I've been having some problems trying to grasp the concept of big O notation. So, by definition big O is as follows, T(n) ∈ O(G(n)) if T(n) <= G(n) * C
.
Since the the constant "C" can be any integer > 0, wo开发者_如何转开发uldn't this following example be true as well?
Example:
n log n ∈ O(log n)
n log n <= log n * c
Where C is equal to the value of n.
I know that the answer is that n log n ∉ O(log n)
but I don't understand how since C can be any constant.
Thanks in advance for your help :D
c is just that, a constant. This means that you can't say "let c be the value of n", because you must choose some c first and then allow the comparison to hold for all n.
In other words, in order for some T(n) to be O(G(n)), there must exist no constant c such that G(n)*c is greater than T(n) for all n.

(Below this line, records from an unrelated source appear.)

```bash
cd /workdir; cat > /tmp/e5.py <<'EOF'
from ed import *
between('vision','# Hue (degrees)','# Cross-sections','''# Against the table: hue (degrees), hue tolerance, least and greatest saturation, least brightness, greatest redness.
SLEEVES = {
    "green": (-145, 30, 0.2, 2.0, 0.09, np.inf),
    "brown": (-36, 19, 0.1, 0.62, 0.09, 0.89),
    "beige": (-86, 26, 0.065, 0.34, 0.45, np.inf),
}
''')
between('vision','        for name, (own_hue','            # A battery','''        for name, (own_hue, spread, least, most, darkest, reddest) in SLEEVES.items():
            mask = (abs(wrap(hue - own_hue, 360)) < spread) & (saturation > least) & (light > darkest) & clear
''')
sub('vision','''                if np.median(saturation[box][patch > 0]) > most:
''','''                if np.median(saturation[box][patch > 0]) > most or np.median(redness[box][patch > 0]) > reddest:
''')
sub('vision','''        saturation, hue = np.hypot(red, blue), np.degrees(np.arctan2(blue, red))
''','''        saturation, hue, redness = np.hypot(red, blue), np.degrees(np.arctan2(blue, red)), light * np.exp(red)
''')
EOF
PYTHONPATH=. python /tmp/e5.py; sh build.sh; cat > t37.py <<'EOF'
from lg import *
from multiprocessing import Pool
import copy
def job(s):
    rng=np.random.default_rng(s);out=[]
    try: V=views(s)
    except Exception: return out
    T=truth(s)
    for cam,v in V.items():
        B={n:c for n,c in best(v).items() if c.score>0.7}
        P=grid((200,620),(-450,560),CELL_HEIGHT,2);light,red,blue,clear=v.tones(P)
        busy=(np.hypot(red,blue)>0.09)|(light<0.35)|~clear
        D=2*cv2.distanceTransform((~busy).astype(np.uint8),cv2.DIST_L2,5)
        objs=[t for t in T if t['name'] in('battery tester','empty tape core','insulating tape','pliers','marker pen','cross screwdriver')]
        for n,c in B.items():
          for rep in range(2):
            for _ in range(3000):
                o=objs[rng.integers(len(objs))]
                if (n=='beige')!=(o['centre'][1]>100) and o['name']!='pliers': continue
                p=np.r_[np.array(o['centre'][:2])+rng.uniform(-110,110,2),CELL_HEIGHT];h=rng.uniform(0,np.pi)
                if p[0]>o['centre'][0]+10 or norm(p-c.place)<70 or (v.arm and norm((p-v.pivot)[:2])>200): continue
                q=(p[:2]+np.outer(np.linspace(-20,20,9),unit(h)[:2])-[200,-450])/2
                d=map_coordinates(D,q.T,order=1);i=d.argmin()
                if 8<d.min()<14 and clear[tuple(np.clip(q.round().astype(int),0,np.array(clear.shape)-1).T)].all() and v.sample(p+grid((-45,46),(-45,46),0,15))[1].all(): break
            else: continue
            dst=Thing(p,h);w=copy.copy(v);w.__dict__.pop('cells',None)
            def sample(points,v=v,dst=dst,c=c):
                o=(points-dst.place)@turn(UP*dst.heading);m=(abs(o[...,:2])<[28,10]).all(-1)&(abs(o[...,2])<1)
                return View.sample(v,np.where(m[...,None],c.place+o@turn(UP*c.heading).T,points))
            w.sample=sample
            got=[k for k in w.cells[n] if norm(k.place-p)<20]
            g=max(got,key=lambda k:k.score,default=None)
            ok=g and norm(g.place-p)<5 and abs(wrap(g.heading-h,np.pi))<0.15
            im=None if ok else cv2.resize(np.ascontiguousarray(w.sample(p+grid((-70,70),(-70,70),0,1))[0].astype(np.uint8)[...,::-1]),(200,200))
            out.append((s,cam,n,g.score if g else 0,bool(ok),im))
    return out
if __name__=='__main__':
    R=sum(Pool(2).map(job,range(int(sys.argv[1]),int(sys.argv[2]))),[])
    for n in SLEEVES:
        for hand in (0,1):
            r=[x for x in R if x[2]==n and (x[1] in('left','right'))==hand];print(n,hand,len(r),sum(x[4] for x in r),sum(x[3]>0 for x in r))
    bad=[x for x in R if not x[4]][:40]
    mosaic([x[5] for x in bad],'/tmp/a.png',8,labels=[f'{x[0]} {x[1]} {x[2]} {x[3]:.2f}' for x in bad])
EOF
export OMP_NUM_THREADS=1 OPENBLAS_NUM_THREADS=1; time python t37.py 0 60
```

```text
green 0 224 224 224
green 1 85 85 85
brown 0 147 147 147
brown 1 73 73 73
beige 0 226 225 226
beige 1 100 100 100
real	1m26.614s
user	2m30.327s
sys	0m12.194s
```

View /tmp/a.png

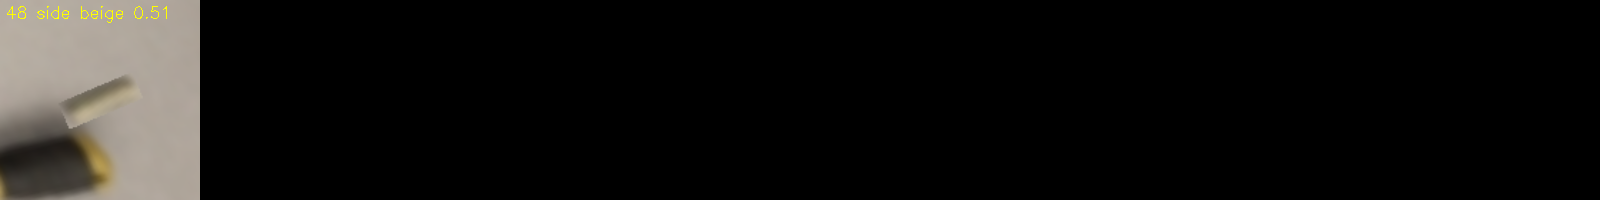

Thus n log n is not O(log n) because, no matter what constant you choose, n > c will cause n log n to be greater than c log n.
Let me repeat your words.
c can be any constant.
This means that c can not depend on n.
the idea is that the inequality holds for any n and a fixed c. so while you might find a certain c such that n log n < c log n, (namely any c>n), you can easily find other n' for which it doesn't hold (namely n'>c).
First of all, if n=C then C is not a constant. And in most real-world algorithms, C is small so the big-O part usually dominates for typical values of n.
But big-O complexity is concerned with the efficiency of an algorithm for large n, especially as n approaches infinity. In other words it tells you the scalability of an algorithm: how well a given algorithm handles a very large or doubled workload.
If you know that n is always small then the big-O complexity is not that important, rather you should focus on the wall-clock time required by the algorithm. Also, if you are choosing between two algorithms that have the same big-O complexity (e.g. O(n log n)), quite often one is better than the other (e.g. random-pivot quicksort generally outperforms a binary heap sort).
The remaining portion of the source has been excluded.